Other objects and advantages of this invention will become apparent from the following description taken in conjunction with the accompanying drawings wherein are set forth, by way of illustration and example, certain embodiments of this invention.
The drawings constitute a part of this specification and include exemplary embodiments of the present invention and illustrate various objects and features thereof.
BRIEF DESCRIPTION OF THE DRAWINGS
FIG. 1 is a top plan view of a General Railway Signal switch machine with the outline of switch operating gears shown in phantom lines and equipped with a prior art switch point position sensor, with the switch points switched to a "normal" position in which a train would continue straight through the intersection.
FIG. 2 is an enlarged, fragmentary, top plan view of the switch machine of FIG. 1, with the cover removed to reveal a motor and gear drive section, a biased neutral controller section, a conventional point detector movement and contacts section with a point detector rod extending therethrough and a terminal board section.
FIG. 3 is a greatly enlarged side elevational view of a pair of shunt and motor control contacts in the switch machine of FIG. 2.
FIG. 4 is a greatly enlarged side elevational view of a pair of normal and reverse switch point position indicating contacts in the switch machine of FIG. 2.
FIG. 5 is a greatly enlarged side elevational view of a pair of shunt contacts in the switch machine of FIG. 2.
FIG. 6 is a top plan view of a General Railway Signal switch machine similar to that of FIGS. 1-5, but modified to incorporate the inventive switch point position sensor, again with the switch points switched to a "normal", position in which a train would continue straight through the intersection.
FIG. 7 is a greatly enlarged, fragmentary top plan view of the portion of FIG. 6 designated with a circle and labeled "7", showing the switch point remote from the switch machine in a normal position with a proximity sensor positioned away from the stock rail so as to give no proximity signal.
FIG. 8 is a greatly enlarged, fragmentary top plan view of the portion of FIG. 6 designated with a circle and labeled "7", showing the switch point remote from the switch machine in a reverse position with a proximity sensor positioned near the stock rail so as to give a proximity signal.
FIG. 9 is an enlarged, fragmentary, top plan view of the switch machine of FIG. 6, with the cover removed to reveal a biased neutral controller section, an inventive point detector section with point detector contact block and point detector rod removed, and a terminal board section.
FIG. 10 is a fragmentary front elevational view of a programmed control section of the inventive switch point position detection system showing an equipment rack with a pair of connected PLC's positioned above a railroad switch signal board.
FIG. 11a is an electrical schematic of the PLC inputs from proximity detectors of the inventive switch point position detection system and relay contacts from external relays.

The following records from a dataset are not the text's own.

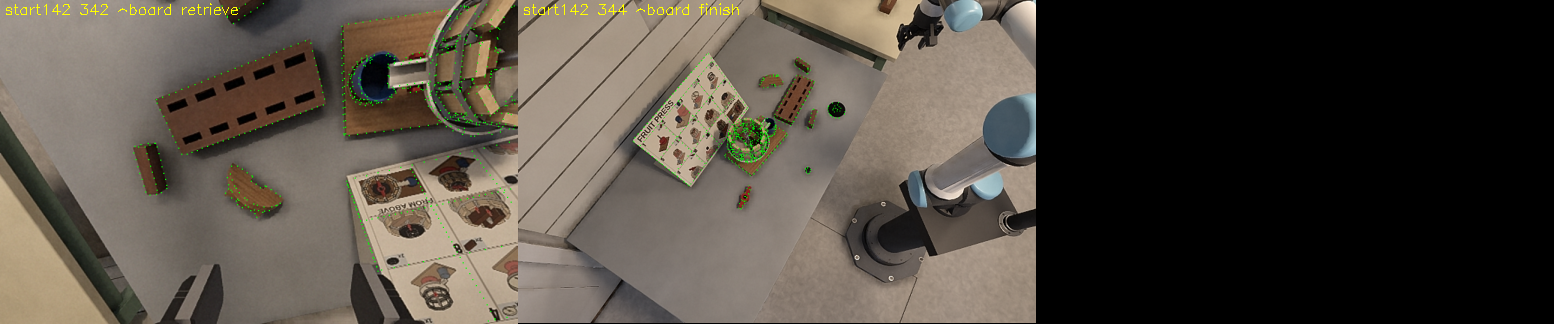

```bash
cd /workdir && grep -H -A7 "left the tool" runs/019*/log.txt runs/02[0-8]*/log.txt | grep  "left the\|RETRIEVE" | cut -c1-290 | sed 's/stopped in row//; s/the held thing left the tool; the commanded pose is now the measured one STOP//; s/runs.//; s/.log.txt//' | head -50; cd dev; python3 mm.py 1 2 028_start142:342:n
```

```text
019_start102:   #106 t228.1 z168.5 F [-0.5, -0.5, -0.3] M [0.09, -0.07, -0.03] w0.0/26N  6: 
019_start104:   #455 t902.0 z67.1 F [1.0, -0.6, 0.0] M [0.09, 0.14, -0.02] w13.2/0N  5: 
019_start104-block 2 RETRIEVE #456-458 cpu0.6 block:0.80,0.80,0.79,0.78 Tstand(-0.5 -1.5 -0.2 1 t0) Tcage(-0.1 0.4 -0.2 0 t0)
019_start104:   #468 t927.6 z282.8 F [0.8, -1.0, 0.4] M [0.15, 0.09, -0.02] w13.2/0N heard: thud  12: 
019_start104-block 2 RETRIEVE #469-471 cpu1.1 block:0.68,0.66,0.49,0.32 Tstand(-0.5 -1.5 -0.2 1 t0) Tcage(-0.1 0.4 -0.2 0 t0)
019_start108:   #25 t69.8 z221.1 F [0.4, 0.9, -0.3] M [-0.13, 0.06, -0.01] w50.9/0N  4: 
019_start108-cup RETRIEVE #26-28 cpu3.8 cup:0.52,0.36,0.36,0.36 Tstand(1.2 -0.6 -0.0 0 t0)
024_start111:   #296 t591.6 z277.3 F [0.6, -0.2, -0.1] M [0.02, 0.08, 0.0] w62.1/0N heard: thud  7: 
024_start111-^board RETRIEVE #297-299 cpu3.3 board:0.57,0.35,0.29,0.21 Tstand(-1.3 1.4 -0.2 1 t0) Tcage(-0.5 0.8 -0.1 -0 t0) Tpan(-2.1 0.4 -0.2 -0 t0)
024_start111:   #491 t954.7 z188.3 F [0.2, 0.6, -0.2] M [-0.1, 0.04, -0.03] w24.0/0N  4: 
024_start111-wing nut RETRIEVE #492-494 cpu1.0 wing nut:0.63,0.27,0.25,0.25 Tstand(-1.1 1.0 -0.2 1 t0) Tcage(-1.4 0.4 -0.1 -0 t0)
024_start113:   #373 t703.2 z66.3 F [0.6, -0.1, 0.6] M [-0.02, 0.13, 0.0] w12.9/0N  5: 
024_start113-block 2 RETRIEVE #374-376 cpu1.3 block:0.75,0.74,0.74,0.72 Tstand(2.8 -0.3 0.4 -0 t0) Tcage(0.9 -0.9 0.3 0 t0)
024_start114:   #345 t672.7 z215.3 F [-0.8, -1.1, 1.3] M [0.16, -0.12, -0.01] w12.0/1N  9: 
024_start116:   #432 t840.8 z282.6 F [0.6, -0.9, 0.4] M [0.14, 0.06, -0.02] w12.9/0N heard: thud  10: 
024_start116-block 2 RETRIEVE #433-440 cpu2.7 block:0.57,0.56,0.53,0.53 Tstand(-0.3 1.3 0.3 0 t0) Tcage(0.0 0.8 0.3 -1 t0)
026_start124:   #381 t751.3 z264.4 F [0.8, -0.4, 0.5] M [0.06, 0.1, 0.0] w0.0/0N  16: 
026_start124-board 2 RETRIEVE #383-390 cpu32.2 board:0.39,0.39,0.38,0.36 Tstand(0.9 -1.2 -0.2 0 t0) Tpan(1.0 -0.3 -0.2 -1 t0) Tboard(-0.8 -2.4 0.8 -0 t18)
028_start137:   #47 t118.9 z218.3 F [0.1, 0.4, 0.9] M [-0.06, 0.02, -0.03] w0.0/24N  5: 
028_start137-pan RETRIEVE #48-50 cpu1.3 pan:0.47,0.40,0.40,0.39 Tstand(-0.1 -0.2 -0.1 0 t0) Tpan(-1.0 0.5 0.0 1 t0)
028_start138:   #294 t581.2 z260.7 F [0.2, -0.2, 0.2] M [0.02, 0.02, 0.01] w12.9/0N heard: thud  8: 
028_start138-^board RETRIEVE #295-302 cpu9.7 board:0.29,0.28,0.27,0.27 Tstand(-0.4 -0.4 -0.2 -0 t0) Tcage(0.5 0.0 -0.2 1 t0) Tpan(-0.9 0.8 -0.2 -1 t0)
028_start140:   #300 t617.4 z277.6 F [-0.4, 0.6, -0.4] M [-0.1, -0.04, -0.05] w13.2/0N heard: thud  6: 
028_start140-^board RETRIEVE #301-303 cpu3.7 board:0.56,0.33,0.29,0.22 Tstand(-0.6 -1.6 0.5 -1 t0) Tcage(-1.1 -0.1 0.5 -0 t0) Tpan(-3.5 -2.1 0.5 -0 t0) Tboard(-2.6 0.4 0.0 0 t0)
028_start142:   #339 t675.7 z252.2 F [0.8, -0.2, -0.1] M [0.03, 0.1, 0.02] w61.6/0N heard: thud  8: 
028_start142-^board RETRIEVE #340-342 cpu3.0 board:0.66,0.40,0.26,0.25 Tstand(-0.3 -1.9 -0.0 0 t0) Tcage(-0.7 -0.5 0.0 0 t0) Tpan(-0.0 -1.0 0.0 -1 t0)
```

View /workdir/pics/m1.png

FIG. 11b is an electrical schematic of the switch machine, as altered to incorporate the inventive switch point position detection system.
FIG. 11c is an electrical schematic of the PLC outputs to relays which remotely signal the switch point position status and control the switch machine.
DETAILED DESCRIPTION OF THE PREFERRED EMBODIMENTS
I. Introduction and Environment
As required, detailed embodiments of the present invention are disclosed herein; however, it is to be understood that the disclosed embodiments are merely exemplary of the invention, which may be embodied in various forms. Therefore, specific structural and functional details disclosed herein are not to be interpreted as limiting, but merely as a basis for the claims and as a representative basis for teaching one skilled in the art to variously employ the present invention in virtually any appropriately detailed structure.
Certain terminology will be used in the following description for convenience in reference only and will not be limiting. For example, the words "up", "down", "right" and "left" will refer to directions in the drawings to which reference is made. Said terminology will include the words specifically mentioned, derivatives thereof and words of a similar import.
Referring to the drawings in more detail, reference numeral 1 in FIG. 1 generally designates a railroad switch is generally indicated at 1. The switch 1 includes a pair of switch points 2 and 3 which are linked by a pair of tie rods 4 and 5. The switch points 2 and 3 are selectively movable between a "normal" position (as shown) and a "reverse" switch point. In the illustrated normal position, the switch point 2, commonly called the normal switch point, is positioned against a stationary stock left rail 6 and the switch point 3, commonly called a reverse switch point, is moved away from a stationary stock right rail 7. The stock left and right rails 6 and 7 are anchored to a plurality of cross ties 8 via rail anchors 9 in a conventional manner. In a normal position, the normal switch point 2 will direct a train entering the switch 1 straight through the intersection via the right stock rail 7 and the switch point 2, which tapers outward into a straight left rail 13 past the switch 1.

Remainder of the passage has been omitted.